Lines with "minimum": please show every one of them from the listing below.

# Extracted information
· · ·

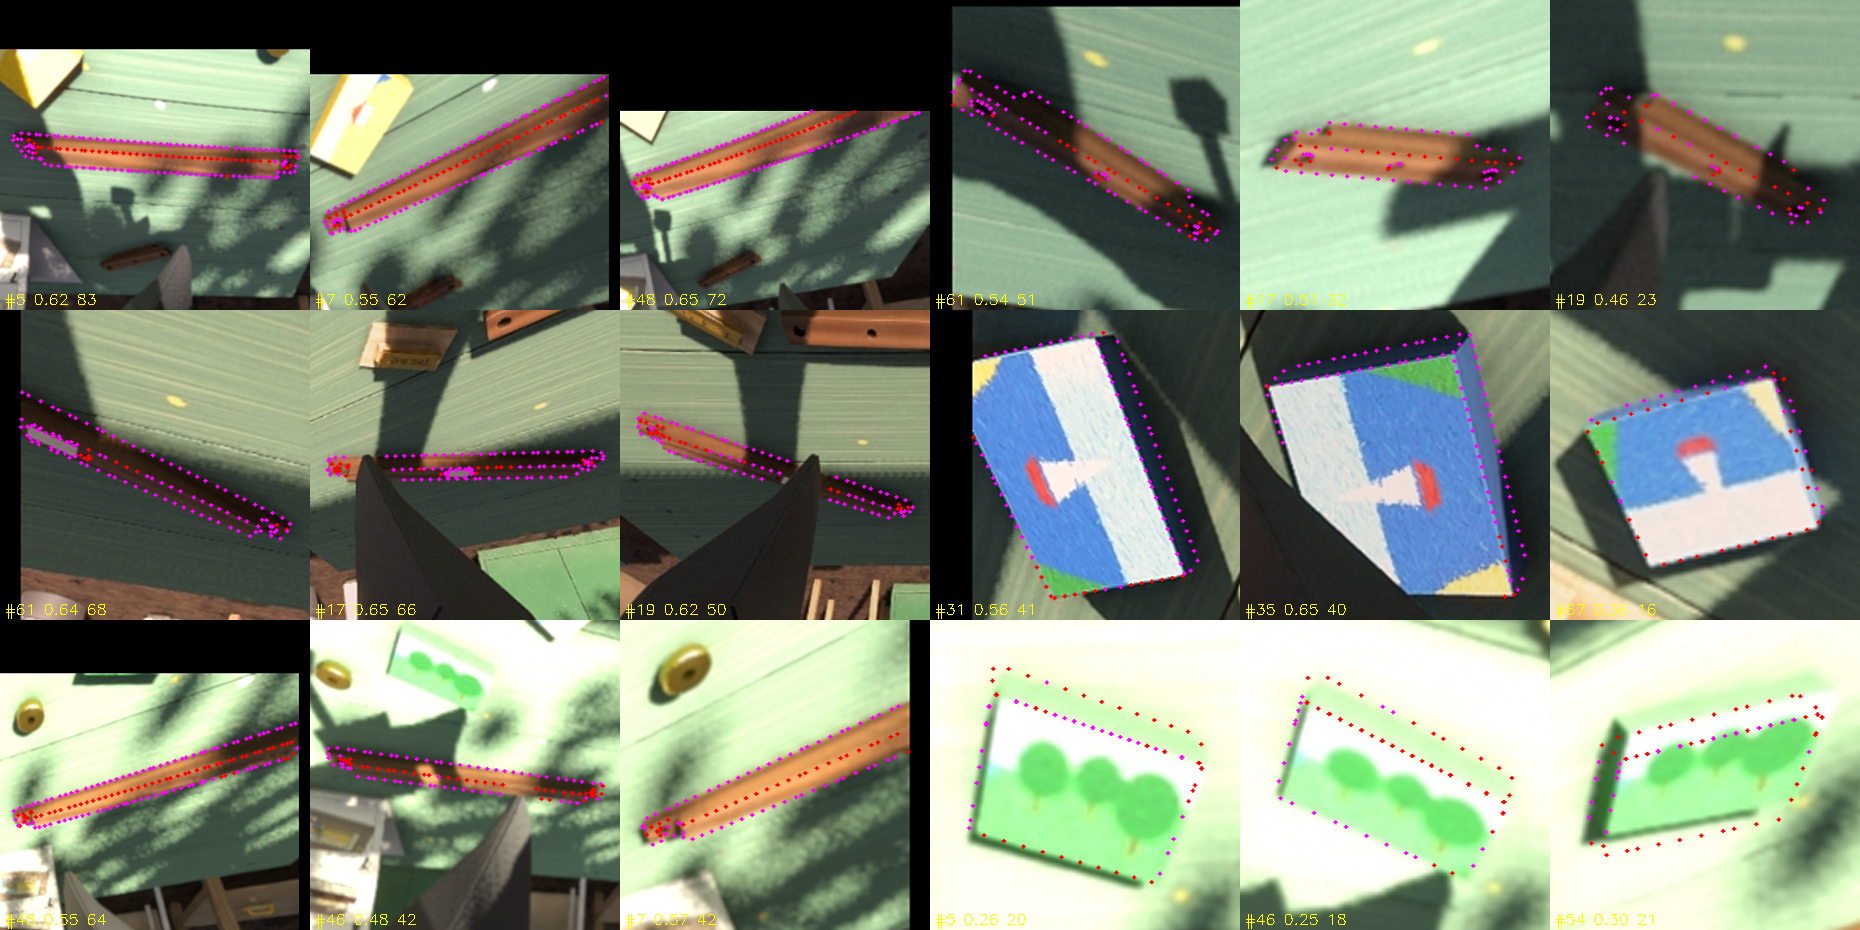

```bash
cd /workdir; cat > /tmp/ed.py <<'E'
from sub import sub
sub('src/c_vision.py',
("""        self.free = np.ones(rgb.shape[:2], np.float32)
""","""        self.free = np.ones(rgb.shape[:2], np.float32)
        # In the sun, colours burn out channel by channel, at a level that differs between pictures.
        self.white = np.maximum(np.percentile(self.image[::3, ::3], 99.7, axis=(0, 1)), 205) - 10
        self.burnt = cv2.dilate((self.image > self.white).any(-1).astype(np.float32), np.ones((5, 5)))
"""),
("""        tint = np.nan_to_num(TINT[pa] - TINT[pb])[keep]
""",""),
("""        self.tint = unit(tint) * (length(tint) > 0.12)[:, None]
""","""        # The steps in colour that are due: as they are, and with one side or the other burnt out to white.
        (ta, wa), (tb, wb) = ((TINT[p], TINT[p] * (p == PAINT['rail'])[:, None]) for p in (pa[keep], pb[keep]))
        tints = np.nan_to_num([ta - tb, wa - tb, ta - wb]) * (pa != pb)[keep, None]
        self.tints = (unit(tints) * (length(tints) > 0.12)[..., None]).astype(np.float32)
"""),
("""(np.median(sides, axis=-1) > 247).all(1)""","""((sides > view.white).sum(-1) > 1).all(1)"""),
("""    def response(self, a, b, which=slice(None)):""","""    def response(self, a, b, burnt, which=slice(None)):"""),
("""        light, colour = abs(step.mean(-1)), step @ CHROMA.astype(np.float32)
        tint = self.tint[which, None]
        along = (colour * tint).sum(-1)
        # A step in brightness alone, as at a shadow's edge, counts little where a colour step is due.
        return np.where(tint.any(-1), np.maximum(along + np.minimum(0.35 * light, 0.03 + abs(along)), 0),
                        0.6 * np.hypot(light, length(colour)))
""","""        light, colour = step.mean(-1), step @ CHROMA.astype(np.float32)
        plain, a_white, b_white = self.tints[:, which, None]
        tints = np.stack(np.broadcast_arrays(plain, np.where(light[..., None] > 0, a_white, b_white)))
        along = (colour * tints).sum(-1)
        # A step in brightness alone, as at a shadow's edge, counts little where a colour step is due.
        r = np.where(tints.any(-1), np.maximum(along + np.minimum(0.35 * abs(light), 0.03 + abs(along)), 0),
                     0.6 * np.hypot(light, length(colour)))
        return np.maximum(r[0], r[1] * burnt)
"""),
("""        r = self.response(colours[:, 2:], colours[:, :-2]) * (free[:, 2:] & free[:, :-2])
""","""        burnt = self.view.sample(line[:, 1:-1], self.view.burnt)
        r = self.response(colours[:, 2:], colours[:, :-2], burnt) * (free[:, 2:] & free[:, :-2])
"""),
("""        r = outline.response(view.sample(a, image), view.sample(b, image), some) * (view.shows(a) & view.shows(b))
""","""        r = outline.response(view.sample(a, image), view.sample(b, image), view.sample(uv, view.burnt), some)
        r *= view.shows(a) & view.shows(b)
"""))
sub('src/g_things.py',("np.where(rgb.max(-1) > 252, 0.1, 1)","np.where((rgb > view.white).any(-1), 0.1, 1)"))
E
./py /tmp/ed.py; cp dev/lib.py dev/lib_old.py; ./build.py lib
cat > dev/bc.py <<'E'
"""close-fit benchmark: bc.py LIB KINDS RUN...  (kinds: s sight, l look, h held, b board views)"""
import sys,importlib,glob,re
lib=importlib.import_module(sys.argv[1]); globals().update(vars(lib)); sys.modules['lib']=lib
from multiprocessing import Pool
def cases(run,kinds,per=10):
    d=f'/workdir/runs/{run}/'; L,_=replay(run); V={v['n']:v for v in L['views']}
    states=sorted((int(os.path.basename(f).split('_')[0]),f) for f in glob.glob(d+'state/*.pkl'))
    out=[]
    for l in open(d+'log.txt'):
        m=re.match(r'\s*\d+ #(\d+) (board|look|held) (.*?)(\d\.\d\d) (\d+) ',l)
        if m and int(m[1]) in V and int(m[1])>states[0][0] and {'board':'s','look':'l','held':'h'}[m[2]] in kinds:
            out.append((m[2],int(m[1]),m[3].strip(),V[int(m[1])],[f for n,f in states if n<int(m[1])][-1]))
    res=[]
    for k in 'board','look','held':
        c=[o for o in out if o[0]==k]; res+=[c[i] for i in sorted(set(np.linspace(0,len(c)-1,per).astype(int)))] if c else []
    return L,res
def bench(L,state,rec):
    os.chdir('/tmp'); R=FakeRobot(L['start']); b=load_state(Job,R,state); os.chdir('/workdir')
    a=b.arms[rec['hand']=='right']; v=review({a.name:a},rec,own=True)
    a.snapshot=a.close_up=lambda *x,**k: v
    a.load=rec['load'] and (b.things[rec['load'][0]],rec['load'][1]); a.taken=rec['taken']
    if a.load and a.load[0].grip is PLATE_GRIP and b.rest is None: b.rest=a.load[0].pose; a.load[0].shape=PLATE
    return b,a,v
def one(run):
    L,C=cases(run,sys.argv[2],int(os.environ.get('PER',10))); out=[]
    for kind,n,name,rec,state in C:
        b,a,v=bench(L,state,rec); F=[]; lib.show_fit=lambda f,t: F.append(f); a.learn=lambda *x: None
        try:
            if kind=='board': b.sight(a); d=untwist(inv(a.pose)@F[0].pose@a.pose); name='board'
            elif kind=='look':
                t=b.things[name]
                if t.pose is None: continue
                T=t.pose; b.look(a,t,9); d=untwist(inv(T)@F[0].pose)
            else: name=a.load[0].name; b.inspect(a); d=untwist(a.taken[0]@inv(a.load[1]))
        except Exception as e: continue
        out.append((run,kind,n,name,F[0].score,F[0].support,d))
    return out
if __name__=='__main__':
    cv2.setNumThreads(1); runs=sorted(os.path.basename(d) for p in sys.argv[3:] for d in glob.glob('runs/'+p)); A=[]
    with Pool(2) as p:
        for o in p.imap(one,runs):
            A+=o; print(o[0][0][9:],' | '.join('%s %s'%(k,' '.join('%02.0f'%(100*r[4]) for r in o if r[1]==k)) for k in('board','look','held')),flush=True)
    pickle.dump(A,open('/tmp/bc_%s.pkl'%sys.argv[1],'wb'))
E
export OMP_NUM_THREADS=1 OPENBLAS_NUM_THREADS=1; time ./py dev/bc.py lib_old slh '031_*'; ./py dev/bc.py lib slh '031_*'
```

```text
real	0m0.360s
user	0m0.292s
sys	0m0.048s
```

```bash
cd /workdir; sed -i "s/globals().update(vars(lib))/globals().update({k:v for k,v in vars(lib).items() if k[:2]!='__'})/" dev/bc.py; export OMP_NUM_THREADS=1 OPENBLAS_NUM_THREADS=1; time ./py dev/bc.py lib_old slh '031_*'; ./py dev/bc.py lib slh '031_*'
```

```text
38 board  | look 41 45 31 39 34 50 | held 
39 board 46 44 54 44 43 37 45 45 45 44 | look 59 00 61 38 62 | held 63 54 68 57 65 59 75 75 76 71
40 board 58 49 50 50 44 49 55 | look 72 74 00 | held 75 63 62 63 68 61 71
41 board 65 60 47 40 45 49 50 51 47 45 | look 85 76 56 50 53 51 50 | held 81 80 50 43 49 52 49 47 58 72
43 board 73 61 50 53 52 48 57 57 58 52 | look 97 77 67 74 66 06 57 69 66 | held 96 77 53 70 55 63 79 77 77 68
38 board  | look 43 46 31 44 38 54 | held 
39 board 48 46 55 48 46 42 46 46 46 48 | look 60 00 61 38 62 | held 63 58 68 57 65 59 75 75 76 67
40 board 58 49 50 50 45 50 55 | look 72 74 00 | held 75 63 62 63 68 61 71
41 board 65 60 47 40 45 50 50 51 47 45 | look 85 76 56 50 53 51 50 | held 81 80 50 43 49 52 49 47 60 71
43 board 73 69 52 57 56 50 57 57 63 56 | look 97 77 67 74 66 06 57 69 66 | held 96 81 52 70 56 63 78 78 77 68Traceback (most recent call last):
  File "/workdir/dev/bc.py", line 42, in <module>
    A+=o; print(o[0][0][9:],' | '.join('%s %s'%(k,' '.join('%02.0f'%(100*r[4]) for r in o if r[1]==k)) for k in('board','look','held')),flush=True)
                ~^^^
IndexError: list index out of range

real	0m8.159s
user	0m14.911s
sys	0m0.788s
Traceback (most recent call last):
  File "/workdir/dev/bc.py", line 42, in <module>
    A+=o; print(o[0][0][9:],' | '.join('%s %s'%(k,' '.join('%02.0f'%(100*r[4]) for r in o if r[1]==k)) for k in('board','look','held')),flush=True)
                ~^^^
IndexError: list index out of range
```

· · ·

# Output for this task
        return np.where(tint.any(-1), np.maximum(along + np.minimum(0.35 * light, 0.03 + abs(along)), 0),
        r = np.where(tints.any(-1), np.maximum(along + np.minimum(0.35 * abs(light), 0.03 + abs(along)), 0),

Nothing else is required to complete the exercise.